# Fencing next to a river

GinoJ
Posers and Puzzles 12 Mar '07 02:49
1. 12 Mar '07 02:49
You have 120 meters of fencing to enclose a rectangular plot that borders on a river. If you do not fence the side along the river, find the length and width of the plot that will maximize the area. What is the largest area that can be enclosed? Show your work.
2. 12 Mar '07 02:57
Originally posted by GinoJ
You have 120 meters of fencing to enclose a rectangular plot that borders on a river. If you do not fence the side along the river, find the length and width of the plot that will maximize the area. What is the largest area that can be enclosed? Show your work.

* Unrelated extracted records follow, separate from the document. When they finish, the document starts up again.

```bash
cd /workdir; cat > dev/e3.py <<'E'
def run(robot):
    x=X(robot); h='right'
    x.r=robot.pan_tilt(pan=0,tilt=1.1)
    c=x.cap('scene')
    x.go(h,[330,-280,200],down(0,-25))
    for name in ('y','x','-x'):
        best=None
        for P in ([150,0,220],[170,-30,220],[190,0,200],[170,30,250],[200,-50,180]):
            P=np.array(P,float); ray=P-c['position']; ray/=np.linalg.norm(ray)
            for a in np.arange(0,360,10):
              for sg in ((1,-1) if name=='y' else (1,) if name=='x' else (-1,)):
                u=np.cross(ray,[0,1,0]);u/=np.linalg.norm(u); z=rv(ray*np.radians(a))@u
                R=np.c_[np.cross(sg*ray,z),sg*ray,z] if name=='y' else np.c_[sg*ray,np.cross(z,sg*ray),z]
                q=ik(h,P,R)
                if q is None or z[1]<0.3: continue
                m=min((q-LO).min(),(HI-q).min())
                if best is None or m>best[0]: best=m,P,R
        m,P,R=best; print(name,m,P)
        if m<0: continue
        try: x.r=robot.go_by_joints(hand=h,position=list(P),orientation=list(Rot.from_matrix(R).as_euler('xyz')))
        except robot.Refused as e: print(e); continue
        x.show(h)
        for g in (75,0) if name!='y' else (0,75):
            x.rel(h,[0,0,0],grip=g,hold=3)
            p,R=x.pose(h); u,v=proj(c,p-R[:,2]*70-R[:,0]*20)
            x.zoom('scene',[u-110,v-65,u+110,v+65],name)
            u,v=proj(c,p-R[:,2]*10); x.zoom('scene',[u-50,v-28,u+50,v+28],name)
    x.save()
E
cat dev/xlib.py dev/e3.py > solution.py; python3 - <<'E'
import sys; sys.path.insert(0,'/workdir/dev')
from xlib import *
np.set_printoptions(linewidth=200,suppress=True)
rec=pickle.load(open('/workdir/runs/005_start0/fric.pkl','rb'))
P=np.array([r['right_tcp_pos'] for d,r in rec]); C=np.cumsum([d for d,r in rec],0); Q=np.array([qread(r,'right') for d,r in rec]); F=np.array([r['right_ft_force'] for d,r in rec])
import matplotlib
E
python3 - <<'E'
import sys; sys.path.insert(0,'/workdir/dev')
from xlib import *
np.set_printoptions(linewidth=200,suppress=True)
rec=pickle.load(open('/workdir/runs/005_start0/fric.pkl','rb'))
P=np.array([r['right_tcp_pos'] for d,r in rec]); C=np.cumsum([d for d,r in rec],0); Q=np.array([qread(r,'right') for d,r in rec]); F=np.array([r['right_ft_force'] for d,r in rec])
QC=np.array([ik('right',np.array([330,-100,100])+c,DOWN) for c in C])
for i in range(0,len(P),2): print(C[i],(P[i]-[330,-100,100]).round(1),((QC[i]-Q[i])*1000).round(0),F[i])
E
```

let the two sides perpendicular to the river both be of length x. This allos the length of the one side parellel to the river to be 120-2x. Now, it is just a simple optimazation problem:
A=(120-2x)(X)
A=120x-2x^2
now we must find the derivative
dA/dx=120-4x
to maximize area, dA/dx must equal 0 so...
0=120-4x
-120=-4x
x=30
so the demensions are 30 by 60. This maximizes the area at 180 meters^2.
3. 12 Mar '07 02:59
Originally posted by TDR1
let the two sides perpendicular to the river both be of length x. This allos the length of the one side parellel to the river to be 120-2x. Now, it is just a simple optimazation problem:
A=(120-2x)(X)
A=120x-2x^2
now we must find the derivative
dA/dx=120-4x
to maximize area, dA/dx must equal 0 so...
0=120-4x
-120=-4x
x=30
so the demensions are 30 by 60. This maximizes the area at 180 meters^2.
That was fast dogg.
4. 12 Mar '07 03:01
im in AP AB Calc (sounds like a spelling class) this year and we just learned it so it was easy...got any more?
5. 12 Mar '07 03:04
Originally posted by TDR1
im in AP AB Calc (sounds like a spelling class) this year and we just learned it so it was easy...got any more?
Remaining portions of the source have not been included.